Jacob Smith

Sitting behind the pale, bald, loud kid in Tenth Grade Honors English, I had only two thoughts. Either this guy's got cancer or he's a white supremacist. As the class went around, standing in their seats and introducing themselves, it came to his turn. He stood, and surveyed the room with a royal tenacity, before stating he was not a white supremacist.

Actually, I think he said something more along the lines of "I'm Jake Smith..." and he has Stage Four (the final degree of cancer and hence, the most dangerous) Rhabdomyosarcoma (some sort of muscle cancer) and that's why he had a peach fuzz haircut. Sitting down to huzzahs and good cheers around the room, I arose a bit flustered. How does one follow up a guy bravely battling a deadly disease and impress the predominately female class? I looked down to Jake, good-naturedly, and said I was born with nerve cancer and had beat it as an infant. I nodded to Jake, upon establishing eye contact to let him know, I had every confidence he would as easily defeat this monster we call cancer.

Before looking in his eyes, my intentions were less than noble. I had to form a political alliance with this kid if I wanted to stay afloat of his soon-to-come female attentions. He was a handsome fellow alongside being charisma incarnate and needed no help from his courageous story. But as I looked into Jake's eyes and conveyed my belief in him, I meant it totally and completely. As I looked into Jake's eyes, I saw a friend who would always love me and never judge me, until the end of time. I felt as if God had smacked me in the back of the head and said, "This guy's gonna be your best friend now, and you're lucky to have him."

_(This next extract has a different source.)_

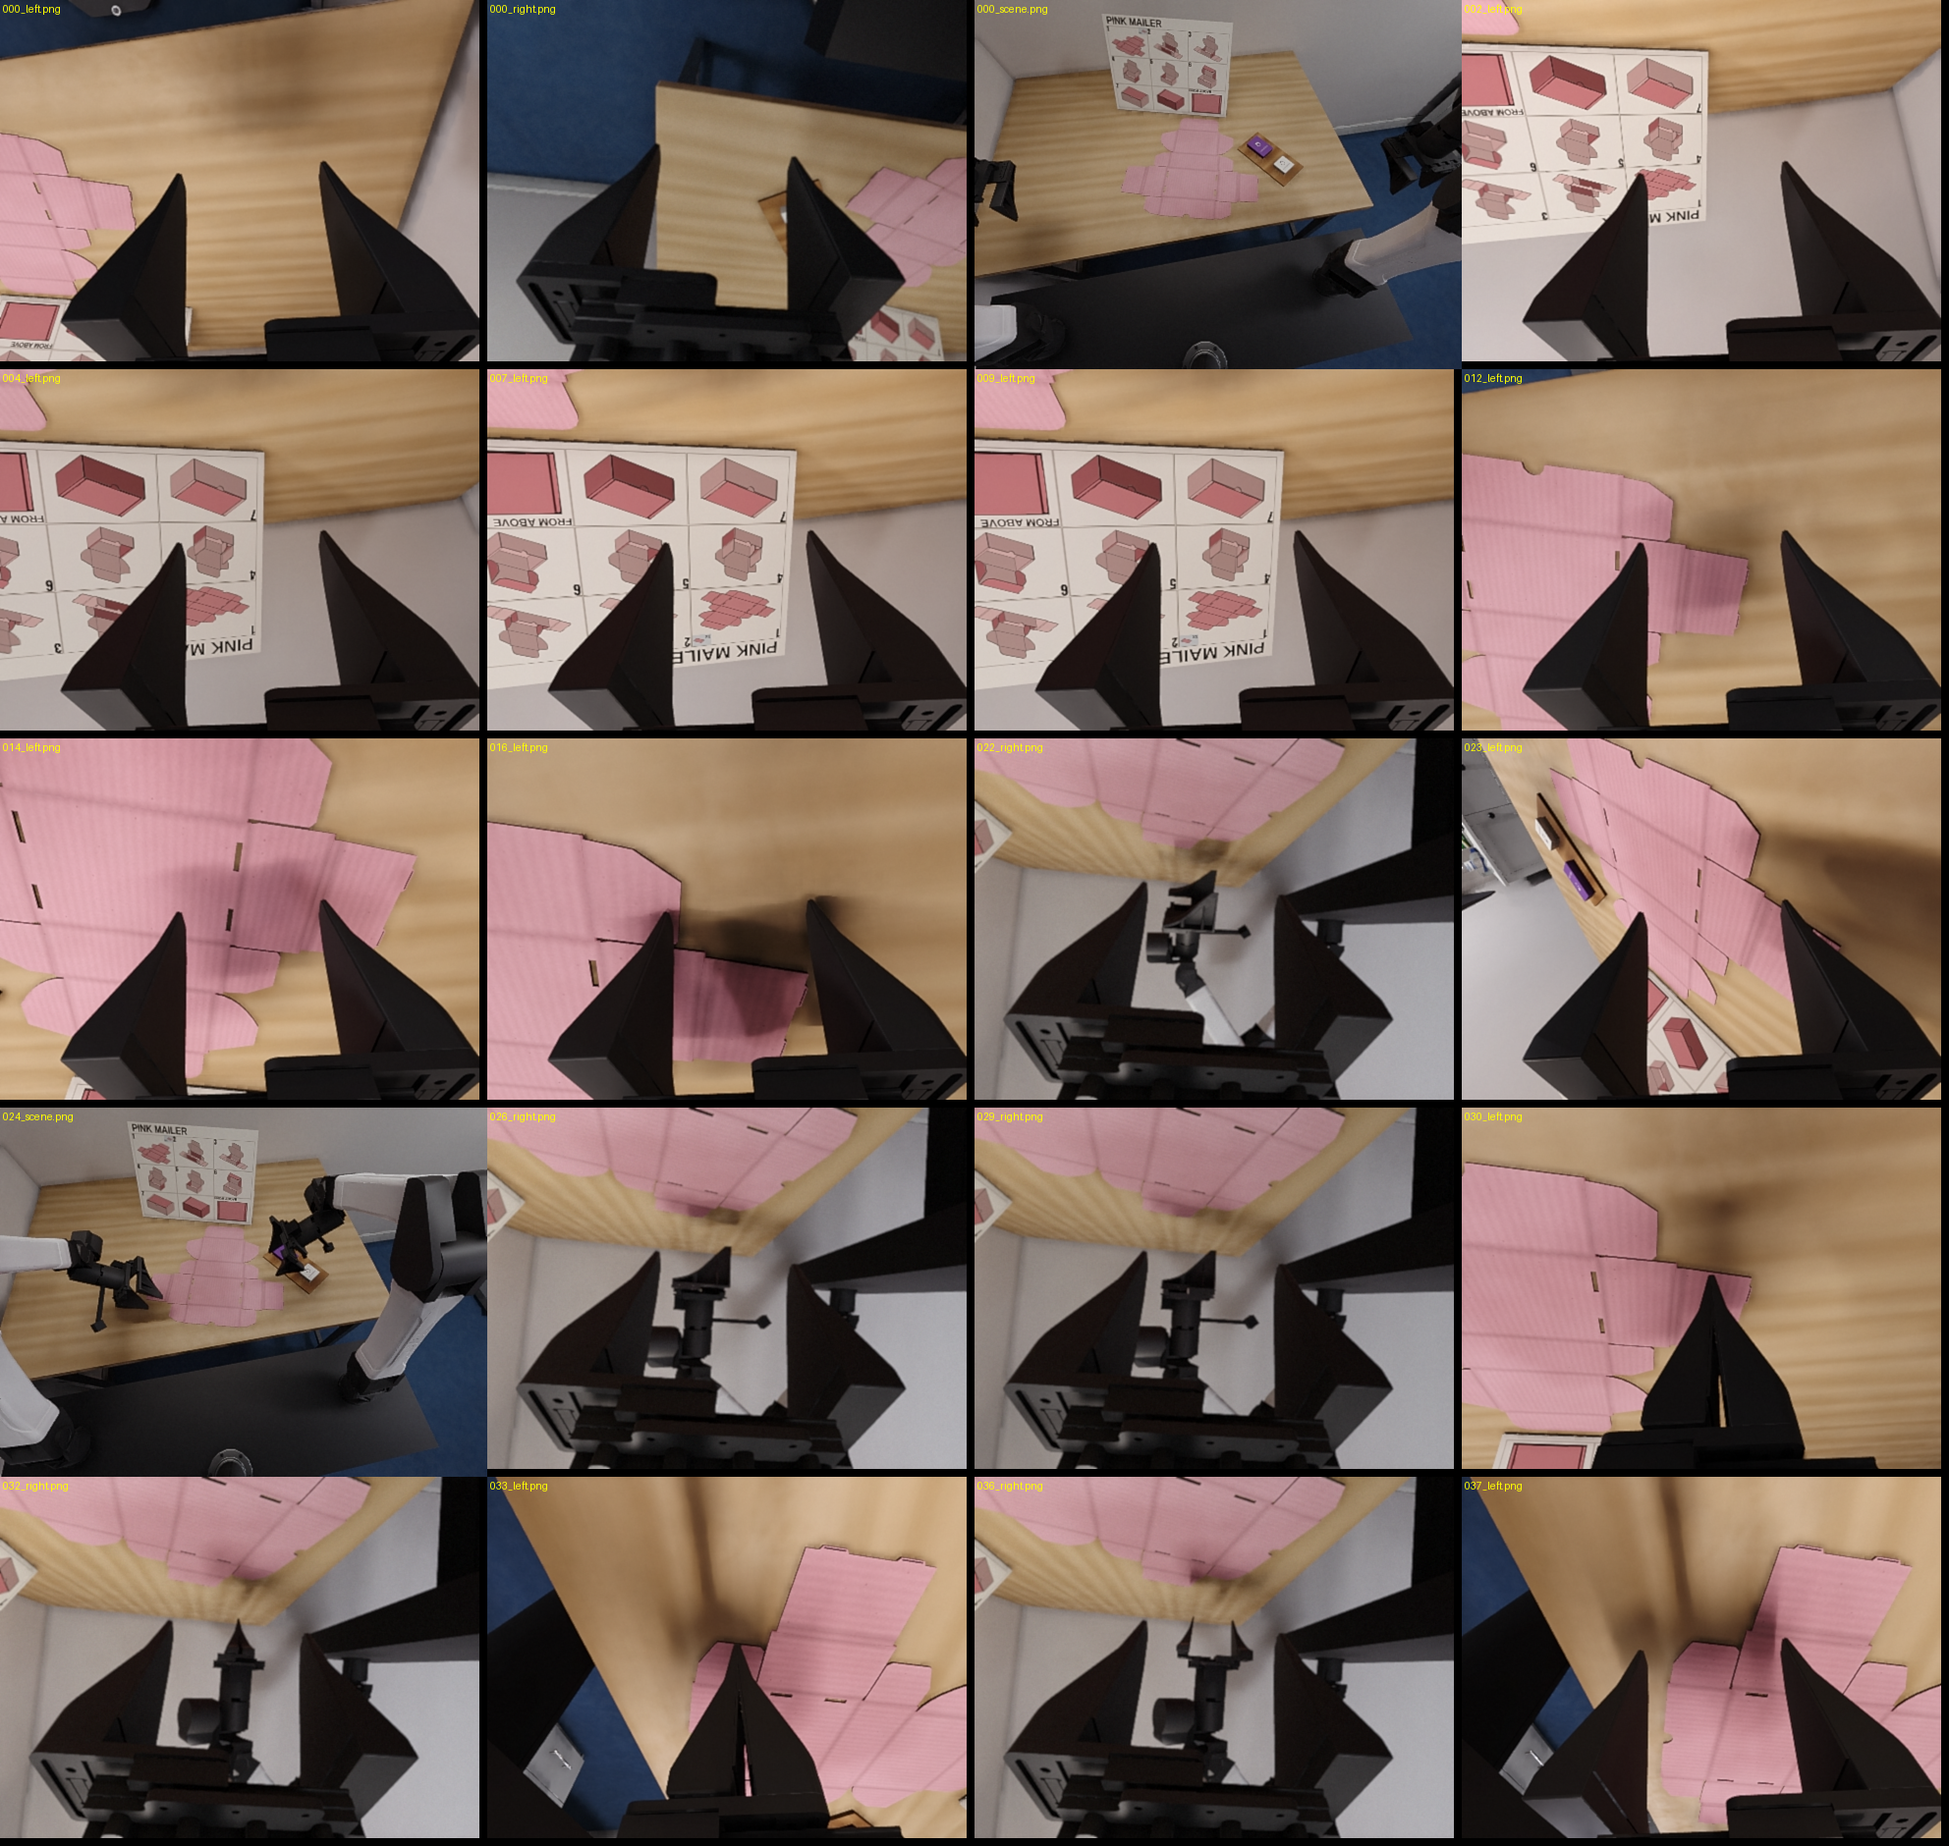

We were all very lucky to have him. When he was diagnosed with cancer, they gave Jake three months to live. He fought, without breaking a sweat, for two years. If you didn't know him, you wouldn't have known he had cancer. He never let it slow him down.

The week before he died, we were told he was on the road to a full recovery. I don't know about the other guys, but I never realized Jake was dead until we carried his casket down the aisle of the church. As we marched to the hearse that would carry Jake to his grave, I cried with every ounce of my body. I finally realized that the man I had counted as my best friend for the two years I knew him, was gone forever.

But then I saw how dumb that was. That wasn't the case at all. My memories with Jake weren't going anywhere. The days we spent arguing fantasy historical battles between the Britons and the Mongols will make me smile no matter the day. The friends Jake introduced me to, the one's that knew him most of his life, had welcomed me into the tribe as one of their own. I would be hard put to find a truer, more loyal group of friends in all the world.

And Jake himself, never left. Since his death, he's graduated high school, attended several different colleges, and met a million amazing people. He's regretted a hundred mistakes and celebrated just as many successes. And he'll keep on experiencing life, through us, the ones who carry his memory and spirit.